Oct. 16, 1964 - Cole Porter (pictured in 1936), the world-famed composer and lyricist, died at 11:05 p.m. last night at St. John’s Hospital in Santa Monica, Calif., hospital, where he underwent kidney surgery last Tuesday. He was 72 years old.

Porter wrote the music and lyrics for scores of songs that became all-time favorites, such as “Night and Day,” “Begin the Beguine,” “In the Still of the Night,” “I’ve Got You Under My Skin,” and “I Get a Kick Out of You.”

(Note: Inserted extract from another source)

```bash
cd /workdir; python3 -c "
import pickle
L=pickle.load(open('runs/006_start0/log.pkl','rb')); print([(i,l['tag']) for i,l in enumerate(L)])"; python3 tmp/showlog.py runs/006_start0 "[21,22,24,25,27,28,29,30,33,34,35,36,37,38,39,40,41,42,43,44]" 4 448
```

He also wrote the musical scores for such movies as “Born to Dance,” “Rosalie,” “Broadway Melody of 1940,” and “High Society.”

Warner Brothers told Porter’s life story in a 1946 musical, “Night and Day,” in which Cary Grant portrayed the composer.

Born in Peru, Ind., Porter graduated from Yale University in 1913. He then spent a year studying law and two years studying music at Harvard.

After his first musical flopped, Porter went abroad and joined the French Foreign Legion in 1917. He was switched to the French artillery and served as an officer at the front in World War I.

He married Linda Lee Thomas in Paris in 1919. She died in New York in 1954.

As Porter’s reputation grew, so did his mode of living. Not that he ever had to pinch pennies — for he had inherited $1 million from his grandfather. To this was soon added an income of more than $100,000 a year from his songs.

The Porters maintained apartments in New York, Paris, Venice, and on the Lido. These became fashionable salons attracting notables from the musical, theatrical, and literary worlds.

With the opening of each new show, Porter would present his wife with an appropriate present. When “Red, Hot and Blue” opened, he gave her a platinum cigarette case inset with rubies, diamonds, and sapphires, explaining that the rubies were red, the diamonds were “hot,” and the sapphires were blue.

Porter developed chronic osteomyelitis in his right leg — the result of an injury suffered from a fall from a horse in 1937 — and the leg was amputated in 1958. From that point on, Porter lived under the constant pressure of pain and, reversing his previously active social life, became a virtual recluse.

He rarely saw anyone except intimate friends. A 90-minute television program honoring him was presented in 1960, and a party celebrating his 70th birthday was given in 1962, but he was unwilling to attend either event. When Yale University wished to confer an honorary degree of Doctor of Humane Letters on him in 1960, Porter accepted on condition that the presentation be made in his apartment.